First of all, the AlphaFold 2 system uses the input amino acid sequence to query several databases of protein sequences, and constructs a multiple sequence alignment (MSA). Put simply, an MSA identifies similar, but not identical, sequences that have been identified in living organisms. This enables the determination of the parts of the sequence that are more likely to mutate, and allows us to detect correlations between them. AlphaFold 2 also tries to identify proteins that may have a similar structure to the input (“templates”), and constructs an initial representation of the structure, which it calls the “pair representation”. This is, in essence, a model of which amino acids are likely to be in contact with each other.
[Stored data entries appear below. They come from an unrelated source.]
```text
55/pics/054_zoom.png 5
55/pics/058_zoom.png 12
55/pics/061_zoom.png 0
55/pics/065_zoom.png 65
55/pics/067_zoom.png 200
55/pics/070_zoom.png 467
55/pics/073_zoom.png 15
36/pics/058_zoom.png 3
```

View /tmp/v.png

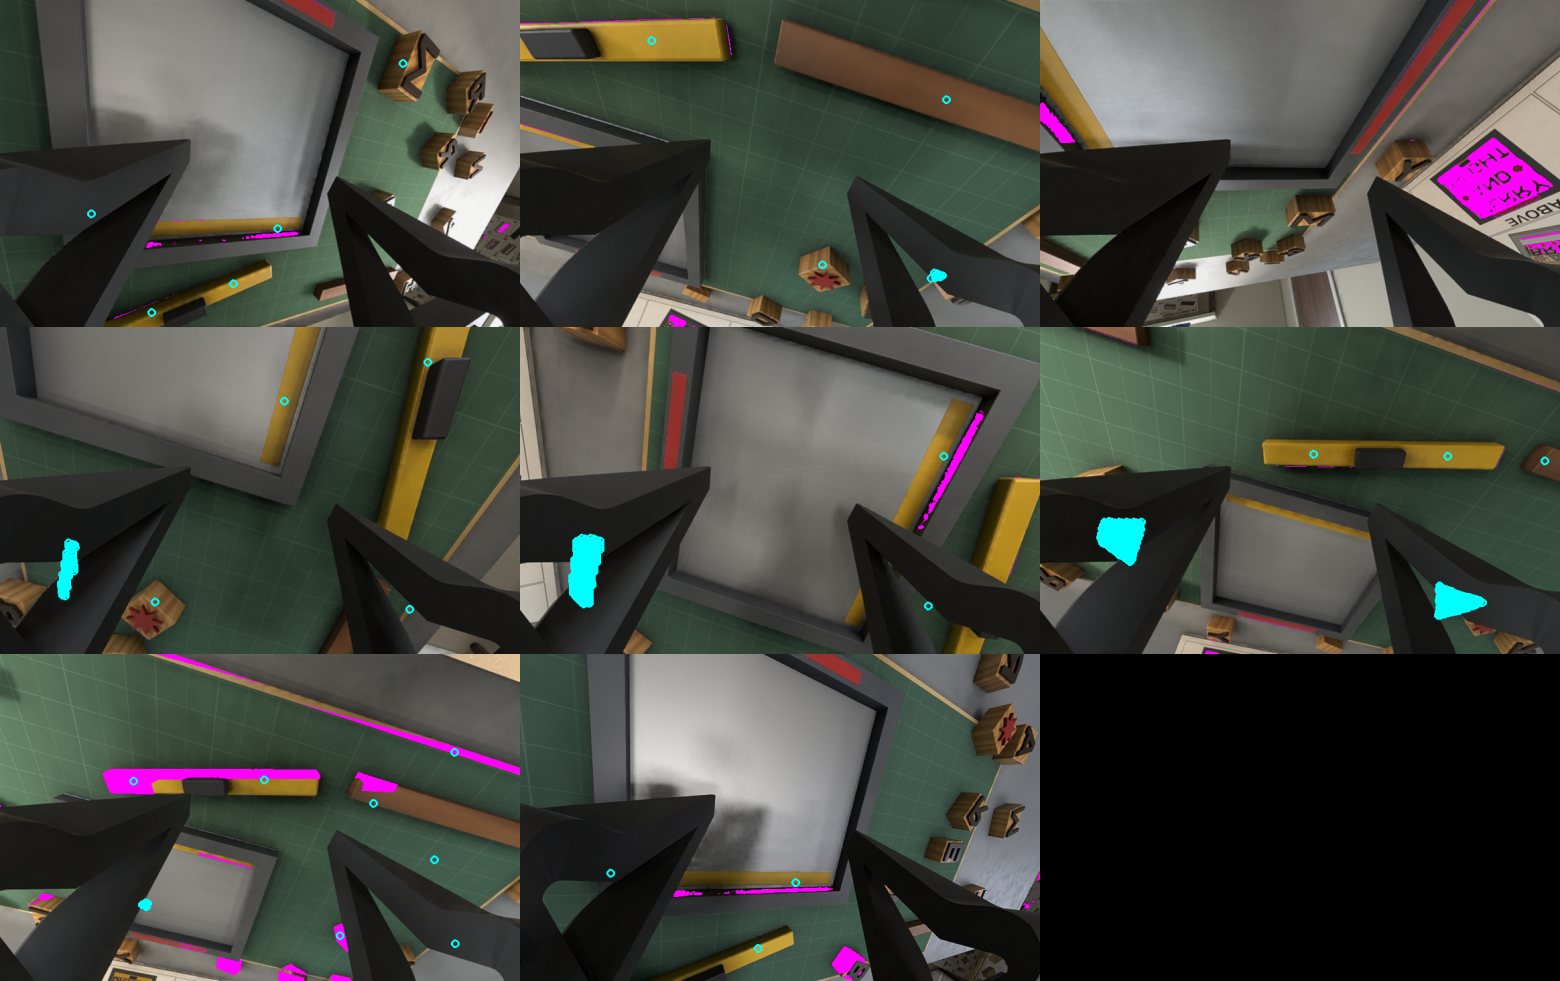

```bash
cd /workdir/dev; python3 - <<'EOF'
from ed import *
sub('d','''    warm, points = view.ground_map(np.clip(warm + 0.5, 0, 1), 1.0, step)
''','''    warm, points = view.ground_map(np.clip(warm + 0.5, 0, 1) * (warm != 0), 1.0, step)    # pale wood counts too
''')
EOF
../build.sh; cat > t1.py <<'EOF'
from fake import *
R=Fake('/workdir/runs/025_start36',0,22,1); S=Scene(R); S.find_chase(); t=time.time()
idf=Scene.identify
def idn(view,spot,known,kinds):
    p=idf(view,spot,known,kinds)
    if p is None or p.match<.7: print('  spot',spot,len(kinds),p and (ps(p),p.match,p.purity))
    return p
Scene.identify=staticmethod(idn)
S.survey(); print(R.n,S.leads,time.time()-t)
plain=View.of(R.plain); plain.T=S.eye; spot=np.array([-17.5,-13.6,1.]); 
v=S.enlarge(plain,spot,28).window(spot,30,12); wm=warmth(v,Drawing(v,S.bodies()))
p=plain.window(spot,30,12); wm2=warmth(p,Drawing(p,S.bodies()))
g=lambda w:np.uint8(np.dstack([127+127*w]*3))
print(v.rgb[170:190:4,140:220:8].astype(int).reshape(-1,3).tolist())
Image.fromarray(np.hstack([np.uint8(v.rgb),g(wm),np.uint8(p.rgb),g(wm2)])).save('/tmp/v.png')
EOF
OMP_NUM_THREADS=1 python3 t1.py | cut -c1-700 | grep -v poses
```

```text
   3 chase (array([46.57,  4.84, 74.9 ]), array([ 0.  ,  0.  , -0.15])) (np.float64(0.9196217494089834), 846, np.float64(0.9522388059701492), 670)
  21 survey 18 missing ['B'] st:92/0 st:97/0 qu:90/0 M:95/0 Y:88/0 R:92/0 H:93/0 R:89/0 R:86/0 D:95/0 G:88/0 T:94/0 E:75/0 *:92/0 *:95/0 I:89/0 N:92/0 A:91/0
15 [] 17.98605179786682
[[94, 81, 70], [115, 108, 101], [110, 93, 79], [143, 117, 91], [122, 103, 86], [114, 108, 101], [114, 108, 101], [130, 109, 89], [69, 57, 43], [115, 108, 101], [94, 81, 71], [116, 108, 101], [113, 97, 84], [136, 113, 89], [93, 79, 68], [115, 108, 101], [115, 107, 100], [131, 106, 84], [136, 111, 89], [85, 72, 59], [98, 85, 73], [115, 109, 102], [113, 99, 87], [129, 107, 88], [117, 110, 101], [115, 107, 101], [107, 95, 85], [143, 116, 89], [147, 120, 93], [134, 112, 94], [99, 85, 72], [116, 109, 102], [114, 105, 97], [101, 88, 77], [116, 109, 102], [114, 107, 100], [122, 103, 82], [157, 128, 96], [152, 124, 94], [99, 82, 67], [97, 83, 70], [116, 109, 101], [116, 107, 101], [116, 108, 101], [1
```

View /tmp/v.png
In the second part of the diagram, AlphaFold 2 takes the multiple sequence alignment and the templates, and passes them through a transformer. We will talk about what a transformer entails later, but for now you can understand it as an “oracle” that can quickly identify which pieces of information are more informative. The objective of this part is to refine the representations for both the MSA and the pair interactions, but also to iteratively exchange information between them. A better model of the MSA will improve the network’s characterization of the geometry, which simultaneously will help refine the model of the MSA. This process is organised in blocks that are repeated iteratively until a specified number of cycles (48 blocks in the published model).

This information is taken to the last part of the diagram: the structure module. This sophisticated piece of the pipeline takes the refined “MSA representation” and “pair representation”, and leverages them to construct a three-dimensional model of the structure. Unlike the previous state-of-the-art models, this network does not use any optimisation algorithm: it generates a static, final structure, in a single step. The end result is a long list of Cartesian coordinates representing the position of each atom of the protein, including side chains.

So, to recap: AlphaFold 2 finds similar sequences to the input, extracts the information using an especial neural network architecture, and then passes that information to another neural network that produces a structure.

One last piece is that the model works iteratively. After generating a final structure, it will take all the information (i.e. MSA representation, pair representation and predicted structure) and pass it back to the beginning of the Evoformer blocks, the second part of our diagram. This allows the model to refine its predictions, and also produce some funny videos that you can find in the article’s page.